Lavingia’s prompts did not include the context of how the VA would work, which contracts were essential, or contracts required by federal law. This has led AI to determine the core parts of the agency’s own contract procurement system.
At the heart of Lavingia’s prompt is to eliminate contracts associated with “direct patient care.”
Next, based on these criteria, we assess whether the contract is “muddy.”
…
– Level 0: Direct patient care (e.g. bedside nurse) – Munch not possible
– Level 1: Necessary consultants not surrounded – Can’t be cleaned up
– Level 2+: Multiple layers removed from Veteran Care – One-handed
– Contracts (DEI) initiatives related to “diversity, equity, and inclusion” – Munchable
– A service that can be easily replaced by an in-house W2 employee – Munchable
Experts say that such an approach doesn’t address the reality that the work that doctors and nurses have done to care for hospital veterans is possible only with important support around them.

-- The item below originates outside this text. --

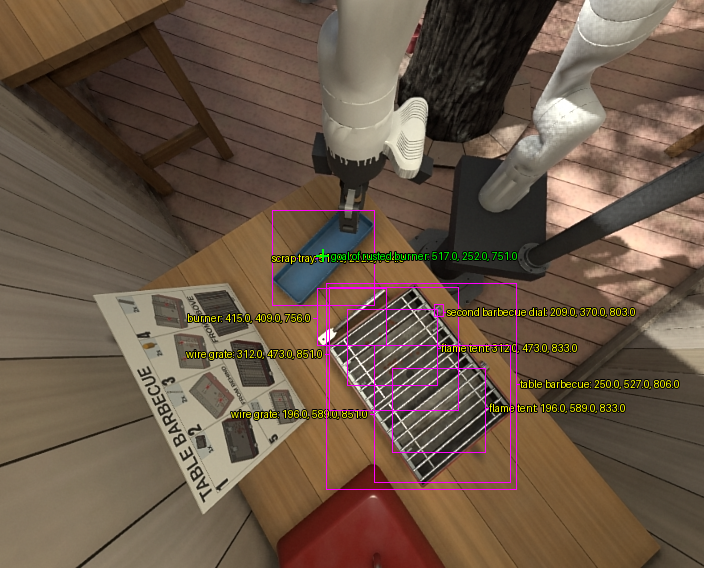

Lavingia’s system used AI to extract details such as contract numbers and “total contract value.” This caused a avoidable error in which AI returned the wrong dollar value when multiples were found in the contract. Experts said the correct information is readily available from public databases.
Lavingia admitted that errors came from this approach, but stated that these errors were later fixed by VA staff.
In late March, Lavingia published a version of the “munkable” script on his GitHub account, inviting others to use and improve it, he told Propublica. “If the whole federal government could use this script and anyone in the public could see this is VA thinking of cutting contracts, that would have been cool.”
According to a post on his blog, this was done with Musk’s approval before he left Doge. “When he asked the room about improving Doge’s public perception, I asked if the code I was writing could be open sourced,” Lavingia said. “He said ‘Yes.’ That was in line with Doge’s goal of maximum transparency. ”
That openness may have ultimately led to Rabinvia’s firing. Lavingia confirmed that she has finished with Doge after interviewing Fast Company Magazine about her work with the department. A VA spokesman declined to comment on Lavingia’s firing.
VA officials have refused to say whether they will continue to use the “risqué” tool in the future. But the administration can deploy AI to help institutions replace their employees. Documents previously obtained by Propublica show that Doge officials, proposed in March, will consolidate their benefits claims division by relying more on AI.
And government contractors are paying attention. After Lavingia posted the code, he said he heard it from people trying to understand how to flow money.
“I got some DMs from the VA contractor who asked me when I saw this code,” he said. “They were trying to make sure their contracts weren’t cut, or they learned why they were cut.
“After all, humans end a contract, but it’s helpful to see Doge, Trump, or the head of an agency thinking about how to munch on them. Transparency is good.”
If there is information about AI misuse or abuse within government agencies, Brandon Roberts is an investigative journalist for the News Applications Team and has extensive experience analyzing it using artificial intelligence. He can be contacted by signal @brandonrobertz.01 or email [email protected].
If you have any information about VAs you need to know, please contact reporter Vernal Coleman by signal, Vcoleman91.99, or email. [email protected]and via Eric Umansky on Signal, Ericumansky.04, or via email; [email protected].